「自分のことのように」嬉しいと感じた

 自分のことのように嬉しい、という言葉はよく見聞きしますし、私も使ったことがある言葉ですが、なんとなく腑に落ちない言葉でした。腑に落ちない言葉というよりは、腑に落ちない感覚。腑に落ちない感覚というのも少し違っていますね。経験したことがないと言った方が近いように思います。

 20年と少し生きてきた中で、よくわからなかった感覚ですが、これがその感覚なのかな、と思えるようなことがありました。折田翔吾さん、通称アゲアゲさんのプロ編入試験合格という出来事がありました。

 僕は一人のファンでしかなく、つながりはとても薄いものです。しかし、折田さんが編入試験第四局で勝利したと知ったときの気持ちは、私が大学の入学試験に合格したと知ったときの気持ちと似ていました。
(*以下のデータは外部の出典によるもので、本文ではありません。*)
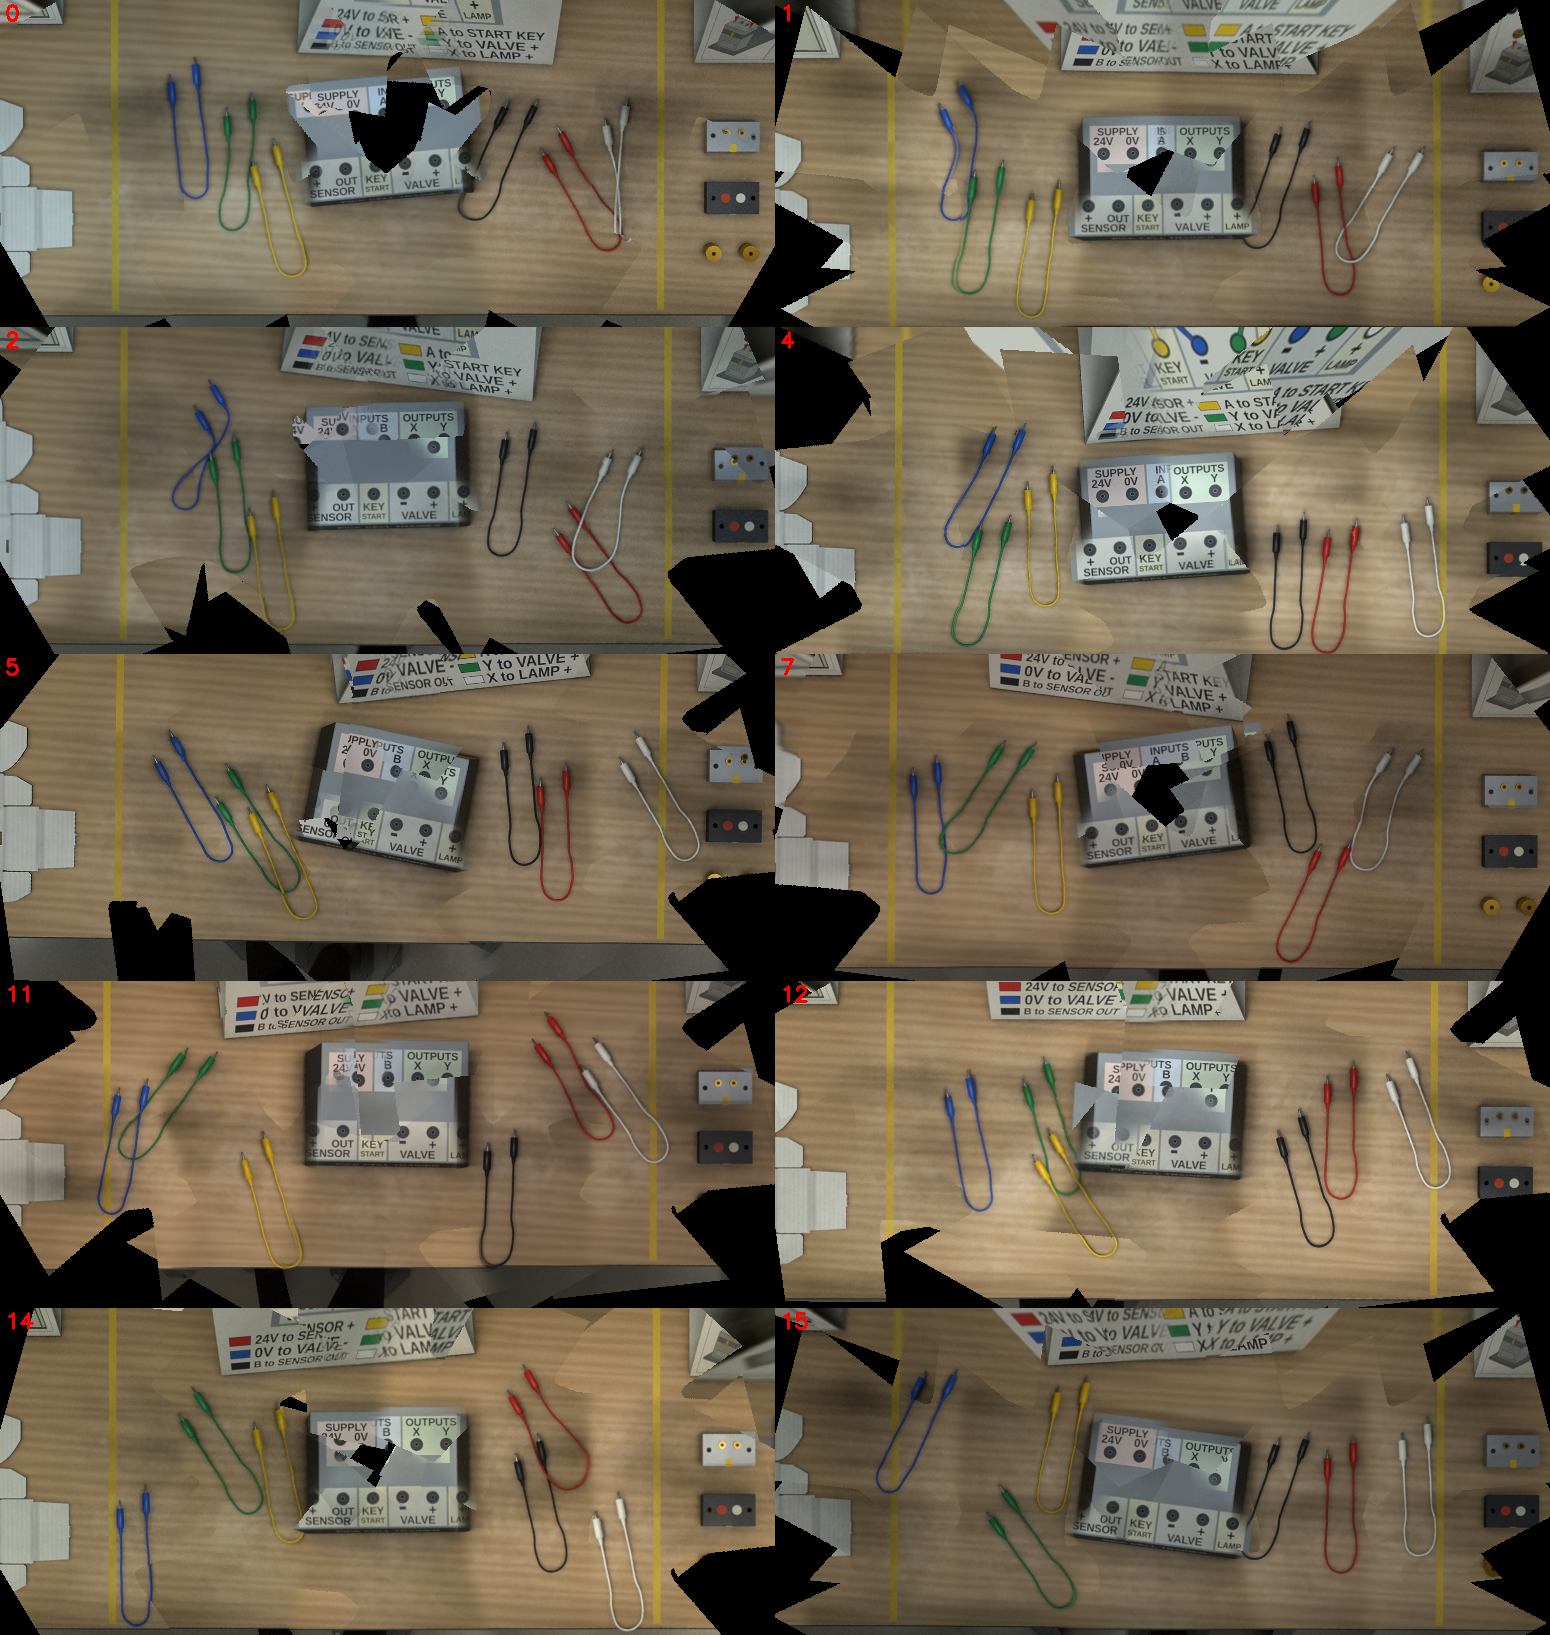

そしてそのあとの、少しふわふわとした感覚も、少し懐かしい感じがして、ああ、私はこの気持ちを感じたことがあるな、と思われました。

 将棋のプロ編入試験と、大学入試では、私はプロ編入試験の方がより人生に及ぼす影響は大きく、また難しいものだと思います。それを同じように感じた、と言ってしまっては、怒られてしまうかもしれませんね。

 自分が、自分のことで感じた「嬉しい」という気持ちと同じようなものが、他人のことでも「嬉しい」と感じられた。なんとなくとしか言いようがありませんが、こうした感覚を覚えたことに驚くとともに、これが「自分のことのように」というものなのだろうかと思いました。

 こういった感覚や気持ちのことを言葉にして表現することは難しいですね。

 しかし、この年齢になって、このような気持ちの経験ができたことはとても嬉しく思います。まだまだ私の心も、いろいろな可能性を秘めているのだなということが分かり、自分がこれからまたこういったことを感じられると思うと、それも嬉しく思います。

 私の将棋の腕は、折田に到底及ぶものではありません。将棋ウォーズで3級という、なかなか厳しい棋力ではあります。そんな私ですが、折田さんの指したプロ編入試験を見て感じたことは、絶対に負けない、という思いでした。序盤、中盤で勝ち取った少しのリードを、また少しずつ拡大し、そのリードを絶対に渡さないぞという気迫と、決めに行きたい気持ちを我慢する気持ちが混在した指し回しだな、と感じました。実質プロの先生の将棋を講評するような真似をするのは、やはりおこがましいですね。これくらいにしておきましょう。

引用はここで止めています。